The 8-point platform of 'Deep Ecology', written by Arne Naess and George Sessions,  contains an arbitrary malthusian argument that is very hard to digest: "The flourishing of human life and cultures is compatible with a *substantial decrease* of the human population. The flourishing of nonhuman life *requires* such a decrease." Most of the other 7 points are apolitical truisms ("Eco-La-La" a la Bookchin) talking about..."humans" in general. Arne Naess, the founder of Deep Ecology, was a very affluent dweller of a very affluent country, in fact the younger brother of the famous Norwegian shipping magnate Erling Dekke Naess. Indeed many radical philosophers and leaders (such as Engels and Marx, Kropotkin, Bakunin, Castro, Che) were also offsprings of the bourgeoisie and of the aristocracy, however they went against the interests of their class, and suffered to various degrees for it.
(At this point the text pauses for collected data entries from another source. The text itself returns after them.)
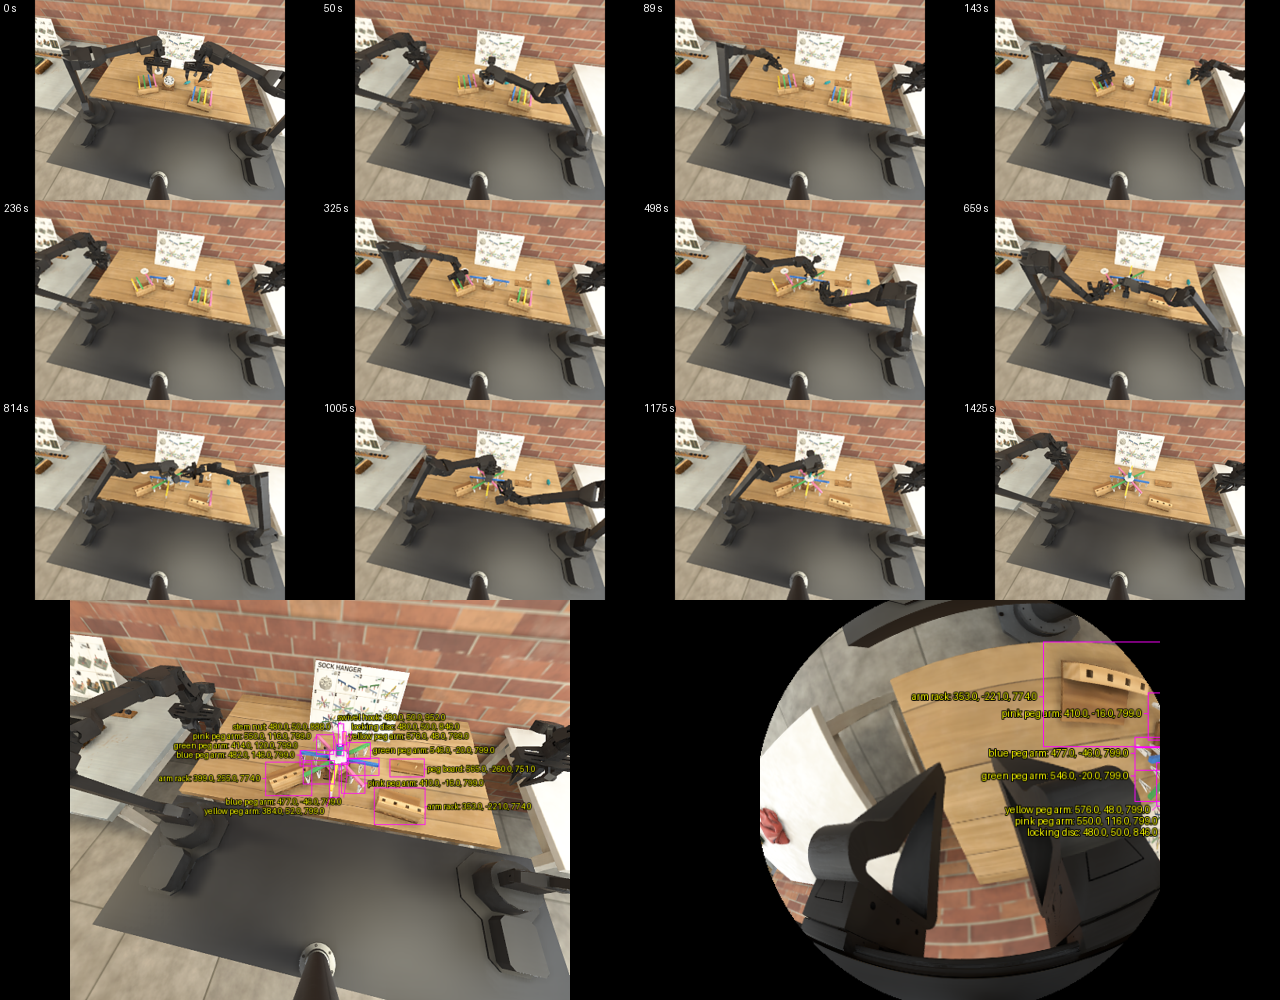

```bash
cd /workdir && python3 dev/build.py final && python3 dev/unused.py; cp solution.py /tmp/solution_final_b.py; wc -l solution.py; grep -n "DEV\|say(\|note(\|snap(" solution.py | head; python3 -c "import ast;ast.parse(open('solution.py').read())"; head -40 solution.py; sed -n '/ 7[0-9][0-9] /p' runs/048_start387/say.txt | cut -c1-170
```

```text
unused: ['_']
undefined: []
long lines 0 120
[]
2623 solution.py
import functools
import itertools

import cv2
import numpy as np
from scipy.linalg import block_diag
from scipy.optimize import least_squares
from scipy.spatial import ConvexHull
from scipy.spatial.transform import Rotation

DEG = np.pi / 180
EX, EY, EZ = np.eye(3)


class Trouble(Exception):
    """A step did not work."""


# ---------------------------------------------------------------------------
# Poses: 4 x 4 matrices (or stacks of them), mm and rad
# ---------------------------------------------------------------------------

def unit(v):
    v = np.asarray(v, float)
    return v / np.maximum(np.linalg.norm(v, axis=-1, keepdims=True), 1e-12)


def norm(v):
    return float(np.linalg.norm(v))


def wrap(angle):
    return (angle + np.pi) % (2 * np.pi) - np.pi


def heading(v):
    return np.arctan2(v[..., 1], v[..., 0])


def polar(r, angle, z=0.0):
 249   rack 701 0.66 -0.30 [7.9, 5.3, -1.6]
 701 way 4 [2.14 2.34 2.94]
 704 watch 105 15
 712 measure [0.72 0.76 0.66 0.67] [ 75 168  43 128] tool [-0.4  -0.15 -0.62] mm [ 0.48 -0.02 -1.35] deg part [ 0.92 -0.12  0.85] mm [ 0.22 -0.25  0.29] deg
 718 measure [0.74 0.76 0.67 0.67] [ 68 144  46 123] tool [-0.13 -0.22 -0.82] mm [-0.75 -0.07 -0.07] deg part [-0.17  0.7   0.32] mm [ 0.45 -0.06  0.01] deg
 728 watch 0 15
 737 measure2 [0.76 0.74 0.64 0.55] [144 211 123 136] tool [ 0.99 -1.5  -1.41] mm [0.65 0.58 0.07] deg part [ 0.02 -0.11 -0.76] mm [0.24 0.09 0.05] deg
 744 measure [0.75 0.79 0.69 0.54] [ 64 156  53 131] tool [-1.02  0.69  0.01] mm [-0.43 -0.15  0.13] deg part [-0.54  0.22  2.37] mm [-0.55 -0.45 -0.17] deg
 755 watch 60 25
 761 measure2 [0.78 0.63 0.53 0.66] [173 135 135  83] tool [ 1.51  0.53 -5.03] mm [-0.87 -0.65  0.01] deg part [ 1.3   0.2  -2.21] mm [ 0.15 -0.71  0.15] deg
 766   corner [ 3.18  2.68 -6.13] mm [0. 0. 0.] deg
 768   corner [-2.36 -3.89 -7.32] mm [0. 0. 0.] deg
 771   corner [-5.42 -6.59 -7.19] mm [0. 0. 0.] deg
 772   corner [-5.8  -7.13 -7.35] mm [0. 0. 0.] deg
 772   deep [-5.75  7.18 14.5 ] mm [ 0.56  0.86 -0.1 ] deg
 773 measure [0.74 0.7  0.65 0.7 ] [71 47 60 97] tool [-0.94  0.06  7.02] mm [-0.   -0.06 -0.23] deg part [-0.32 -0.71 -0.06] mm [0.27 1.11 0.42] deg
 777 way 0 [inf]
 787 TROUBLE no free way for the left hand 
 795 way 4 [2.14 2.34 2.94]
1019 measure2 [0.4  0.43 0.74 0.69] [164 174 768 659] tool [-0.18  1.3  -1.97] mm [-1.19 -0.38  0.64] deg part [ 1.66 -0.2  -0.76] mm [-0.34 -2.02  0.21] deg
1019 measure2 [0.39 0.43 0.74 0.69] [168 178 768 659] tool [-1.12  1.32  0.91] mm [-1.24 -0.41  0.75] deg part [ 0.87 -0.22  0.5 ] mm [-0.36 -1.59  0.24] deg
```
Naess, perhaps the youngest ever university philosophy professor at 27 y.o., went mountaineering and had time to develop 'Ecosophy T,' a quasi-religious, individual path to salvation, reminiscent of the hermits and the monks.

Indeed, to call for 'a planned substantial decrease' of the human population' is also Orwellian, if one thinks the unspeakable cruelty that this would involve. The two leading lights of ecosocialism and social ecology have both demolished deep ecology: Bookchin has thoroughly analysed the issue in 1987 ( essay available at: http://libcom.org/library/social-versus-deep-ecology-bookchin ) and Joel Kovel in his seminal 2002 book, "The Enemy of Nature".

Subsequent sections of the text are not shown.